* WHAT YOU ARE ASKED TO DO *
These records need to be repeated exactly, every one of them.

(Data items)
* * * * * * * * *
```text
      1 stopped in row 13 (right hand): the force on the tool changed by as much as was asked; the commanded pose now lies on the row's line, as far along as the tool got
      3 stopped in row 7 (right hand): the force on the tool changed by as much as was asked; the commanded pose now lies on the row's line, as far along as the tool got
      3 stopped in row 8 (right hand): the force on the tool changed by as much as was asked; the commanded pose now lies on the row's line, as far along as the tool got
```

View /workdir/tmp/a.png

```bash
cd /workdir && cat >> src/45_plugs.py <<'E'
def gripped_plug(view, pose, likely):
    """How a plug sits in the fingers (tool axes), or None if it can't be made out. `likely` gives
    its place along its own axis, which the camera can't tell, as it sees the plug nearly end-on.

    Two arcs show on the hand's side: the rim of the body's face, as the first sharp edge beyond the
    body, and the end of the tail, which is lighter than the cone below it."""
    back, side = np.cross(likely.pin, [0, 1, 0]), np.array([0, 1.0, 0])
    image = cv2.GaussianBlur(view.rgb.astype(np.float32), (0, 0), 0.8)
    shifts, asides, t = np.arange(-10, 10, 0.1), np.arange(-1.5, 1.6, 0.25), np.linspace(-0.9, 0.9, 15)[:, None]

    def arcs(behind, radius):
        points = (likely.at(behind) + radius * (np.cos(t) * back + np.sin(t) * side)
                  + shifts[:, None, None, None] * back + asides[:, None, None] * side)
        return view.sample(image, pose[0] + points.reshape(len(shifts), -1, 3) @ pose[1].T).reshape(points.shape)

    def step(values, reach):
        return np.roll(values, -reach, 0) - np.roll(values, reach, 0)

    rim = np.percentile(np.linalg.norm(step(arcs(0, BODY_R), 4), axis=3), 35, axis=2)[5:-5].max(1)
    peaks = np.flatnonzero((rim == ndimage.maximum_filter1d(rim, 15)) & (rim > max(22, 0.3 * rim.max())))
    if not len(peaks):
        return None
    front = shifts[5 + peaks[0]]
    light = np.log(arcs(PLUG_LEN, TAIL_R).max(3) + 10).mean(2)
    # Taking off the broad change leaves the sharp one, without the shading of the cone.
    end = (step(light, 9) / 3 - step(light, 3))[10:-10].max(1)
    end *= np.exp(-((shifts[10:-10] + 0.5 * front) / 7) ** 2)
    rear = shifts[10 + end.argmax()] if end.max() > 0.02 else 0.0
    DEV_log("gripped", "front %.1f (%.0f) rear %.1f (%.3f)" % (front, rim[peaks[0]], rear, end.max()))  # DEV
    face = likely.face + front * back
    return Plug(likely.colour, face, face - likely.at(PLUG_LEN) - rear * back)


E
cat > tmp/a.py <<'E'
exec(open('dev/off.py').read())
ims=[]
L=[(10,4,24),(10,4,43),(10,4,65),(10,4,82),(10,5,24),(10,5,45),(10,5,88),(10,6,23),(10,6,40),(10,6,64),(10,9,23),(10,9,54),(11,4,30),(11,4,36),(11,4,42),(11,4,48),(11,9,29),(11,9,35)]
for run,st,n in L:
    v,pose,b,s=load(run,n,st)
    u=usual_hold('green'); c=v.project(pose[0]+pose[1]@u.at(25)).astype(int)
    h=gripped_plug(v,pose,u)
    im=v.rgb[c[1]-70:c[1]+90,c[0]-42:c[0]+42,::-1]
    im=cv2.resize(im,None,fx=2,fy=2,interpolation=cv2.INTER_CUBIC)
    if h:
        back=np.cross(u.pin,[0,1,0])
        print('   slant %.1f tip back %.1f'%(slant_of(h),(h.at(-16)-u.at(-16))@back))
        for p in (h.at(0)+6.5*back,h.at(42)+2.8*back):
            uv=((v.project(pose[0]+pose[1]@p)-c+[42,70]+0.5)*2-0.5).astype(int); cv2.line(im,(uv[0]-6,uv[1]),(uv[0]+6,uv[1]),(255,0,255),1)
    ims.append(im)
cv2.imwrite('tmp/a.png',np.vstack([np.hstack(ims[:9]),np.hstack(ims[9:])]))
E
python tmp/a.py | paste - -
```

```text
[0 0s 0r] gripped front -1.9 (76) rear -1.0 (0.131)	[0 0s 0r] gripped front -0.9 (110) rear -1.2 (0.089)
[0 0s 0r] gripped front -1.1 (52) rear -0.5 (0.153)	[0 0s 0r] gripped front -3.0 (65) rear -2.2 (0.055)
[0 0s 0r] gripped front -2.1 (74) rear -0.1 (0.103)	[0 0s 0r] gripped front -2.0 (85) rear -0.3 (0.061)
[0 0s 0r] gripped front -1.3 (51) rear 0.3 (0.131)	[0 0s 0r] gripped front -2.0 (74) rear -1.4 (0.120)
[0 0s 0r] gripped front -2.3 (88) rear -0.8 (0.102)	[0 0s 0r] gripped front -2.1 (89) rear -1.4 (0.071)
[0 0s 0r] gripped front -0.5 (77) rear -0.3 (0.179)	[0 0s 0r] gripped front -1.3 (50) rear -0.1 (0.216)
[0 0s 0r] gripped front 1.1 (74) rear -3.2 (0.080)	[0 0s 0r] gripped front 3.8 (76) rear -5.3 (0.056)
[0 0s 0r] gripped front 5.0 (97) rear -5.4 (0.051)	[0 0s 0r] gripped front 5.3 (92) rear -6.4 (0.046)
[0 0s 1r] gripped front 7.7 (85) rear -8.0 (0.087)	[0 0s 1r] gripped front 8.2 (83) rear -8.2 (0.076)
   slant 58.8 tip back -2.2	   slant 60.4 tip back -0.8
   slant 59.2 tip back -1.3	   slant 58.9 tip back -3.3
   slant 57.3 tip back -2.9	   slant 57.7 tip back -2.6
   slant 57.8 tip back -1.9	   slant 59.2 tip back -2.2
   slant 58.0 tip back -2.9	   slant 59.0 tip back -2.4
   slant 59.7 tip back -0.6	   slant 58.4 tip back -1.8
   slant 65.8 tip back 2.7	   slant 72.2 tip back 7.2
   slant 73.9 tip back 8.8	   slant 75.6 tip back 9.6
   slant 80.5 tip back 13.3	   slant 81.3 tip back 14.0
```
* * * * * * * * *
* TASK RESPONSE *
```text
      1 stopped in row 13 (right hand): the force on the tool changed by as much as was asked; the commanded pose now lies on the row's line, as far along as the tool got
      3 stopped in row 7 (right hand): the force on the tool changed by as much as was asked; the commanded pose now lies on the row's line, as far along as the tool got
      3 stopped in row 8 (right hand): the force on the tool changed by as much as was asked; the commanded pose now lies on the row's line, as far along as the tool got
```

View /workdir/tmp/a.png

```bash
cd /workdir && cat >> src/45_plugs.py <<'E'
def gripped_plug(view, pose, likely):
    """How a plug sits in the fingers (tool axes), or None if it can't be made out. `likely` gives
    its place along its own axis, which the camera can't tell, as it sees the plug nearly end-on.

    Two arcs show on the hand's side: the rim of the body's face, as the first sharp edge beyond the
    body, and the end of the tail, which is lighter than the cone below it."""
    back, side = np.cross(likely.pin, [0, 1, 0]), np.array([0, 1.0, 0])
    image = cv2.GaussianBlur(view.rgb.astype(np.float32), (0, 0), 0.8)
    shifts, asides, t = np.arange(-10, 10, 0.1), np.arange(-1.5, 1.6, 0.25), np.linspace(-0.9, 0.9, 15)[:, None]

    def arcs(behind, radius):
        points = (likely.at(behind) + radius * (np.cos(t) * back + np.sin(t) * side)
                  + shifts[:, None, None, None] * back + asides[:, None, None] * side)
        return view.sample(image, pose[0] + points.reshape(len(shifts), -1, 3) @ pose[1].T).reshape(points.shape)

    def step(values, reach):
        return np.roll(values, -reach, 0) - np.roll(values, reach, 0)

    rim = np.percentile(np.linalg.norm(step(arcs(0, BODY_R), 4), axis=3), 35, axis=2)[5:-5].max(1)
    peaks = np.flatnonzero((rim == ndimage.maximum_filter1d(rim, 15)) & (rim > max(22, 0.3 * rim.max())))
    if not len(peaks):
        return None
    front = shifts[5 + peaks[0]]
    light = np.log(arcs(PLUG_LEN, TAIL_R).max(3) + 10).mean(2)
    # Taking off the broad change leaves the sharp one, without the shading of the cone.
    end = (step(light, 9) / 3 - step(light, 3))[10:-10].max(1)
    end *= np.exp(-((shifts[10:-10] + 0.5 * front) / 7) ** 2)
    rear = shifts[10 + end.argmax()] if end.max() > 0.02 else 0.0
    DEV_log("gripped", "front %.1f (%.0f) rear %.1f (%.3f)" % (front, rim[peaks[0]], rear, end.max()))  # DEV
    face = likely.face + front * back
    return Plug(likely.colour, face, face - likely.at(PLUG_LEN) - rear * back)


E
cat > tmp/a.py <<'E'
exec(open('dev/off.py').read())
ims=[]
L=[(10,4,24),(10,4,43),(10,4,65),(10,4,82),(10,5,24),(10,5,45),(10,5,88),(10,6,23),(10,6,40),(10,6,64),(10,9,23),(10,9,54),(11,4,30),(11,4,36),(11,4,42),(11,4,48),(11,9,29),(11,9,35)]
for run,st,n in L:
    v,pose,b,s=load(run,n,st)
    u=usual_hold('green'); c=v.project(pose[0]+pose[1]@u.at(25)).astype(int)
    h=gripped_plug(v,pose,u)
    im=v.rgb[c[1]-70:c[1]+90,c[0]-42:c[0]+42,::-1]
    im=cv2.resize(im,None,fx=2,fy=2,interpolation=cv2.INTER_CUBIC)
    if h:
        back=np.cross(u.pin,[0,1,0])
        print('   slant %.1f tip back %.1f'%(slant_of(h),(h.at(-16)-u.at(-16))@back))
        for p in (h.at(0)+6.5*back,h.at(42)+2.8*back):
            uv=((v.project(pose[0]+pose[1]@p)-c+[42,70]+0.5)*2-0.5).astype(int); cv2.line(im,(uv[0]-6,uv[1]),(uv[0]+6,uv[1]),(255,0,255),1)
    ims.append(im)
cv2.imwrite('tmp/a.png',np.vstack([np.hstack(ims[:9]),np.hstack(ims[9:])]))
E
python tmp/a.py | paste - -
```

```text
[0 0s 0r] gripped front -1.9 (76) rear -1.0 (0.131)	[0 0s 0r] gripped front -0.9 (110) rear -1.2 (0.089)
[0 0s 0r] gripped front -1.1 (52) rear -0.5 (0.153)	[0 0s 0r] gripped front -3.0 (65) rear -2.2 (0.055)
[0 0s 0r] gripped front -2.1 (74) rear -0.1 (0.103)	[0 0s 0r] gripped front -2.0 (85) rear -0.3 (0.061)
[0 0s 0r] gripped front -1.3 (51) rear 0.3 (0.131)	[0 0s 0r] gripped front -2.0 (74) rear -1.4 (0.120)
[0 0s 0r] gripped front -2.3 (88) rear -0.8 (0.102)	[0 0s 0r] gripped front -2.1 (89) rear -1.4 (0.071)
[0 0s 0r] gripped front -0.5 (77) rear -0.3 (0.179)	[0 0s 0r] gripped front -1.3 (50) rear -0.1 (0.216)
[0 0s 0r] gripped front 1.1 (74) rear -3.2 (0.080)	[0 0s 0r] gripped front 3.8 (76) rear -5.3 (0.056)
[0 0s 0r] gripped front 5.0 (97) rear -5.4 (0.051)	[0 0s 0r] gripped front 5.3 (92) rear -6.4 (0.046)
[0 0s 1r] gripped front 7.7 (85) rear -8.0 (0.087)	[0 0s 1r] gripped front 8.2 (83) rear -8.2 (0.076)
   slant 58.8 tip back -2.2	   slant 60.4 tip back -0.8
   slant 59.2 tip back -1.3	   slant 58.9 tip back -3.3
   slant 57.3 tip back -2.9	   slant 57.7 tip back -2.6
   slant 57.8 tip back -1.9	   slant 59.2 tip back -2.2
   slant 58.0 tip back -2.9	   slant 59.0 tip back -2.4
   slant 59.7 tip back -0.6	   slant 58.4 tip back -1.8
   slant 65.8 tip back 2.7	   slant 72.2 tip back 7.2
   slant 73.9 tip back 8.8	   slant 75.6 tip back 9.6
   slant 80.5 tip back 13.3	   slant 81.3 tip back 14.0
```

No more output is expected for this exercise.